Tappits are very fine cutters attached to rails, mostly for cutting letters and numbers. I used the "Funky" letters and numbers, and lower case letters. They are great, but surprisingly difficult to get the hang of. The little pink star fishes and snail shell on the brown sugar sand were a last minute touch, made with freshly coloured fondant. I tried to use the same fondant with the tappits the same night. It was a disaster! I couldn't get a single letter to come out of the molds intact. I tried greasing the mold with shortening, covering everything with powdered sugar, and tapping, poking, and all manner of fiddling to get the shapes out of the cutters, all to no avail. I gave up.

The next morning, about an hour before I would need to deliver the cake, I just really felt it needed the name and age banner on the cake. So, I tried again. I rolled out the now cold fondant, dusted it with powdered sugar, and pressed it onto the tappit for "A." To my surprise, with just a little bit of coaxing, the "A" came right out of the cutter. By the time I got to "c," it was beginning to stick again. I popped the fondant in the fridge for a minute or two, and it worked. The moral: DON'T try to use tappits with warm, hand-worked fondant. The stiffer and colder, the better! Also, use plenty of powdered sugar or cornstarch as release agent.

The cake was well-received by the mob of kindergartners at the party, and everyone wanted to eat the characters' heads. (What is it with kids wanting to eat the heads off things? lol) Success!

Wednesday, October 14, 2015

Chocolate Covered Strawberry Cupcakes

These cupcakes were made in a hurry. I had to put these together in two hours with the help of a four year old. !)

My niece was the cutest thing! Dipping the strawberries, helping to pipe the strawberry cream frosting, and of course, helping to "clean" the bowls and spoons...
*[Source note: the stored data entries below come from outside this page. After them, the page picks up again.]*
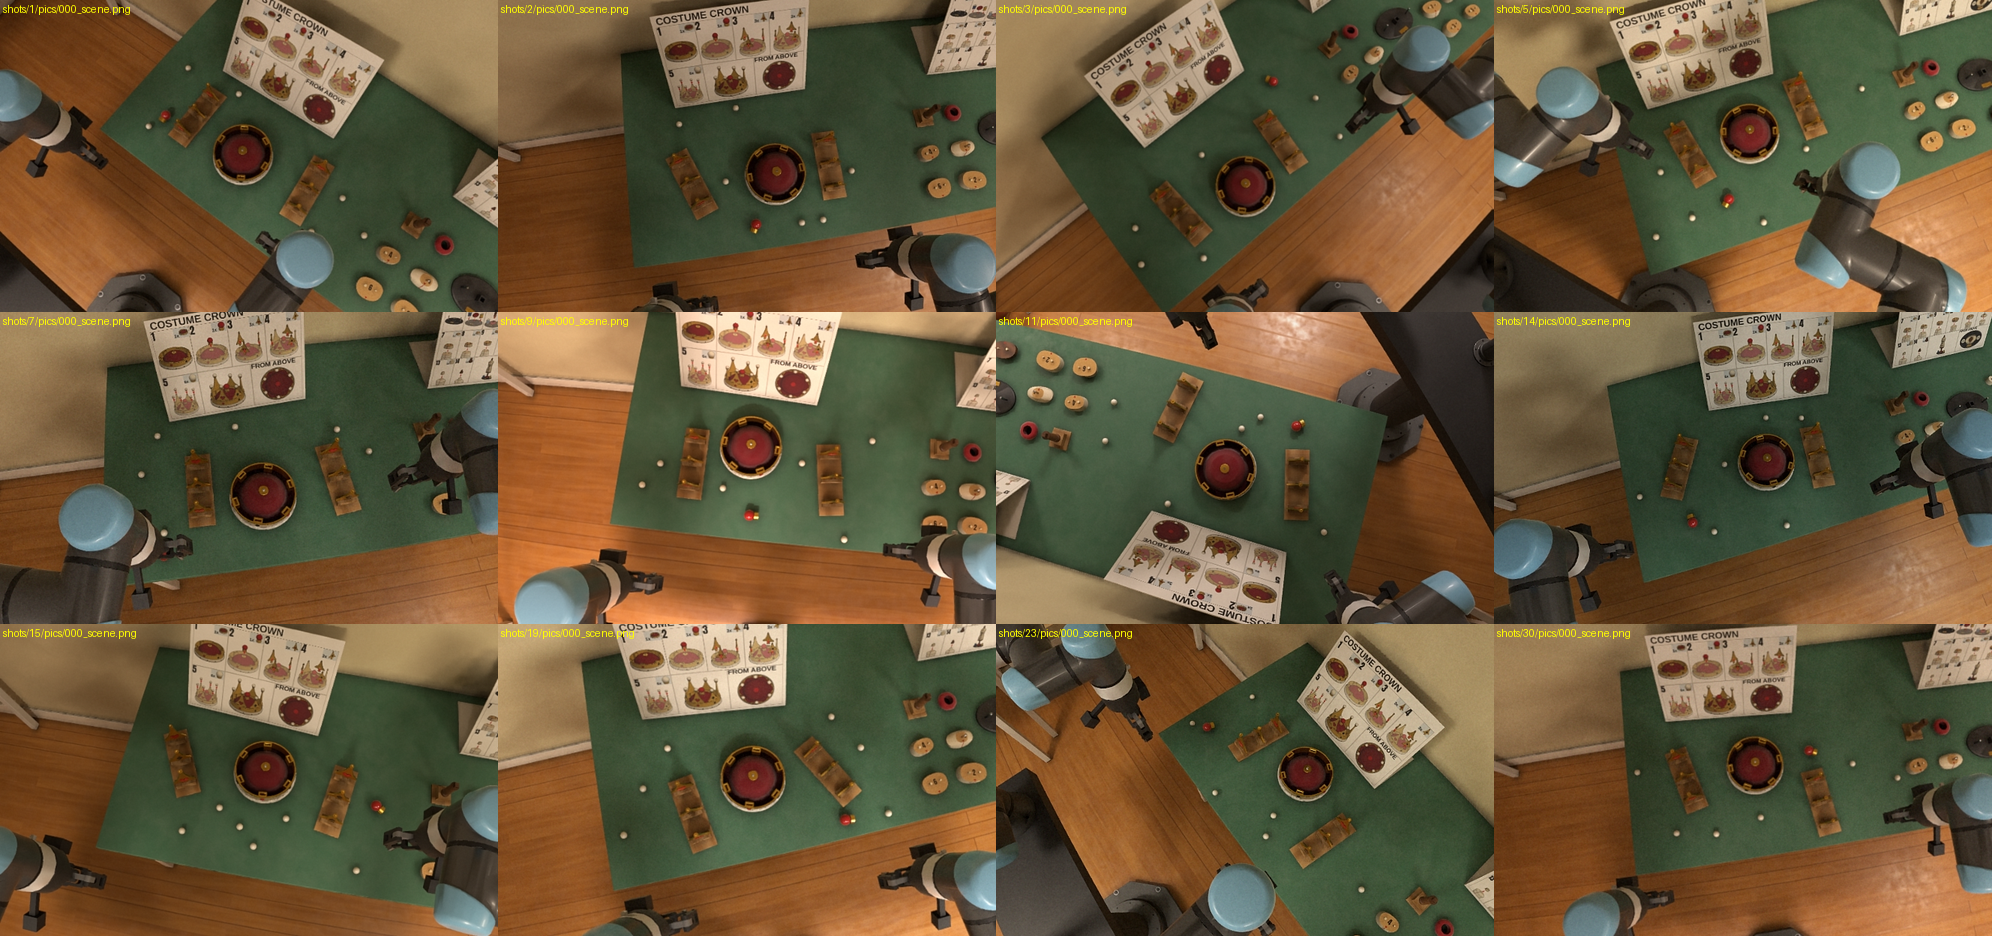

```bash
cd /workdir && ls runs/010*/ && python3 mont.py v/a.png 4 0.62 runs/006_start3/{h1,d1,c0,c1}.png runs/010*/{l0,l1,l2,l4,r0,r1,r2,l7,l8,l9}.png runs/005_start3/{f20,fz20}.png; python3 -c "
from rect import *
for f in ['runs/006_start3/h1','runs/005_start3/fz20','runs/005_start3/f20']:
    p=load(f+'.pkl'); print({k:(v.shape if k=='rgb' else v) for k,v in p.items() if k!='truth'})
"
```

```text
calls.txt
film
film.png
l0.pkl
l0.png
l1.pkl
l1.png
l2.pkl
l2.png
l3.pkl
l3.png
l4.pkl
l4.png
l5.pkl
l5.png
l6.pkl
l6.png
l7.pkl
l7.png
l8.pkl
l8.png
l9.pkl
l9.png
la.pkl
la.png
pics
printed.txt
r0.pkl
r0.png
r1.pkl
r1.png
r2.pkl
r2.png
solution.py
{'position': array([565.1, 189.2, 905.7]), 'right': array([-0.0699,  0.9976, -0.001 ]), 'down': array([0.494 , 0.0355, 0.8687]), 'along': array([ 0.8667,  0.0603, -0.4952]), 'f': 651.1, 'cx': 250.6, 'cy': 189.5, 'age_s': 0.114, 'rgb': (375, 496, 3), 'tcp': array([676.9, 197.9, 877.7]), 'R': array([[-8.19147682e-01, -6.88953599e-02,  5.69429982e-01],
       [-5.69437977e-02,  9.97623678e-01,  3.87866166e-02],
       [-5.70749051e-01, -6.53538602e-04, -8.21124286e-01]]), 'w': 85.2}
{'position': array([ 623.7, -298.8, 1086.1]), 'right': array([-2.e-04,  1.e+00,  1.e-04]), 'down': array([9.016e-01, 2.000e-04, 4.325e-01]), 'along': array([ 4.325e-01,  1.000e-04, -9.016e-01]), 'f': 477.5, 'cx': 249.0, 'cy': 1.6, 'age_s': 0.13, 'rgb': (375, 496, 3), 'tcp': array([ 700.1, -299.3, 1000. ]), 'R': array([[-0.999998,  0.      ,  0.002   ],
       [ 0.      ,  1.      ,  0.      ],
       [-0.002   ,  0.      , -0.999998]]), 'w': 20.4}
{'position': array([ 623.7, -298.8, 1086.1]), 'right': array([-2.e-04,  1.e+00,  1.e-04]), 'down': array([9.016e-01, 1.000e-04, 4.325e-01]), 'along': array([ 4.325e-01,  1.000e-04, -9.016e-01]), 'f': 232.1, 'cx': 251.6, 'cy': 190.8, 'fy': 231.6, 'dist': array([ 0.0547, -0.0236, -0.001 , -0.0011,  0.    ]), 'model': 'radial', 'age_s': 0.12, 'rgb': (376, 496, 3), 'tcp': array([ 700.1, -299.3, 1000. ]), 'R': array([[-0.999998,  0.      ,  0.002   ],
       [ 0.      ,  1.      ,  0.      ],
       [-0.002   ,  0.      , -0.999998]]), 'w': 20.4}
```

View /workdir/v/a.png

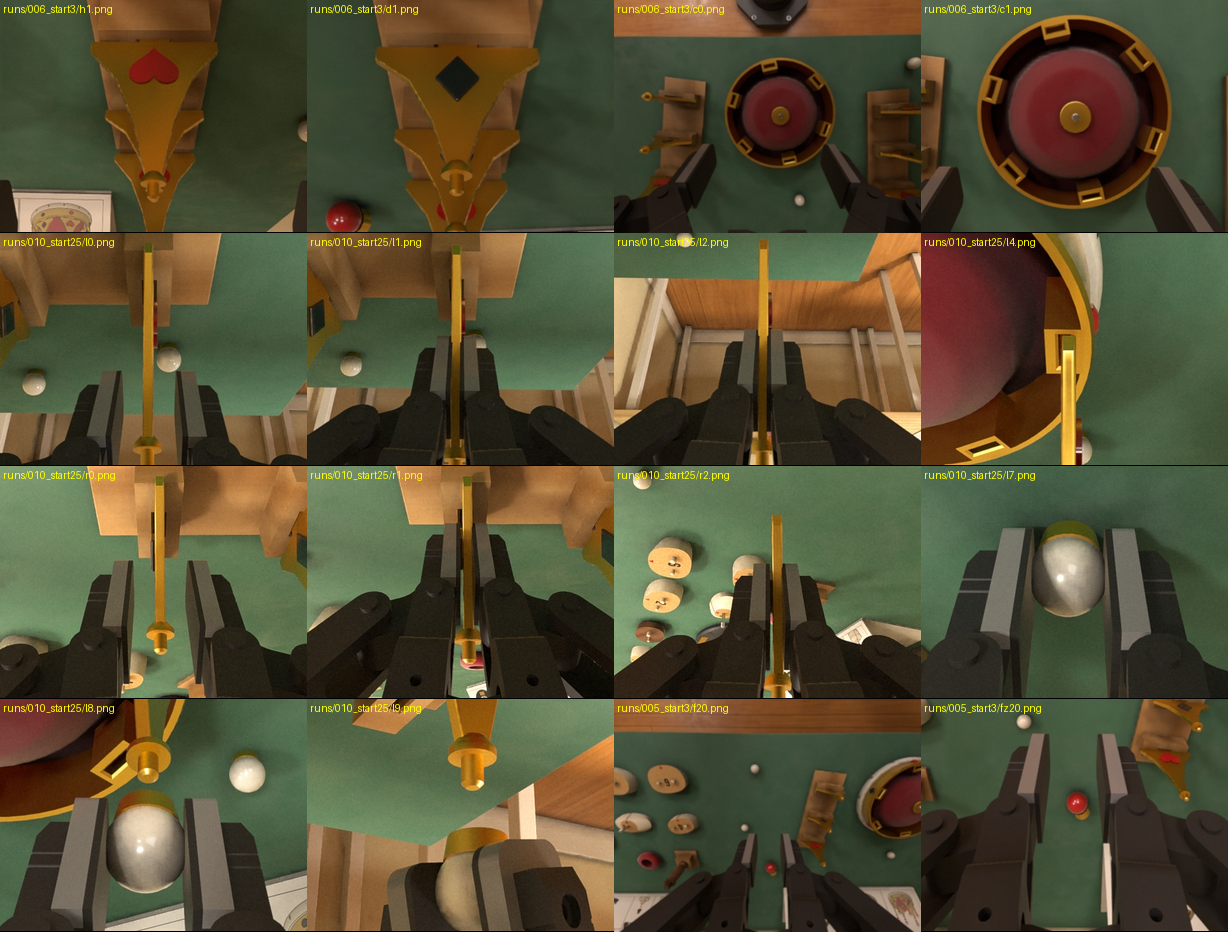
By the time these cupcakes were finished, it was time for them to be eaten. When all was said and done, I had few of these left, and all the pretty ones had gone. I snapped this picture of the best one that was left.

The flavoring I used in the ganache filling was called Tequila Rose, it was the only strawberry creme liqueur available at my local ABC store. I wasn't sure how the "splash of tequila" in it would affect the flavor, but I was pleasantly surprised. It added a lovely, complex flavor when combined with the bittersweet chocolate. I usually let ganache refrigerate overnight, but this time I made it first, then, after dipping all the strawberries, when the cupcakes were (not quite) cooled, I pulled it out of the fridge and was surprised to see how well set it was.

These cupcakes are delicious, quite possibly my new favorite.

Chocolate Covered Strawberry Cupcakes

One-Bowl Chocolate Cupcakes

2 1/2 cups flour
3/4 cup cocoa powder
2 cups sugar
1/2 tsp salt
2 tsp baking soda
1 tsp baking powder

3 eggs
1 cup milk
1/2 cup sour cream, light is fine, but don't use fat-free
3/4 cup canola oil
2 tsp vanilla extract

Preheat oven to 350F.

Line 24 cupcake pan cavities with paper liners.

Combine all dry ingredients in a mixing bowl and whisk vigorously until the mixture looks fluffy. This is to incorporate air for a fluffier cake.

Add the remaining ingredients to the bowl and whisk until incorporated. The consistency of the batter should be just thin enough to fall from the whisk in a ribbon. If it's too thick, add a little bit of milk to the batter. If it's too thin, add a little flour.

Bake cupcakes 16-18 minutes.

Cook cakes just until it springs back when gently pressed.

24 chocolate covered strawberries

Whipped Strawberry Ganache Filling

6 oz. by weight, dark chocolate, chopped
6 fluid oz. heavy cream
1 tsp strawberry cream liqueur or strawberry extract.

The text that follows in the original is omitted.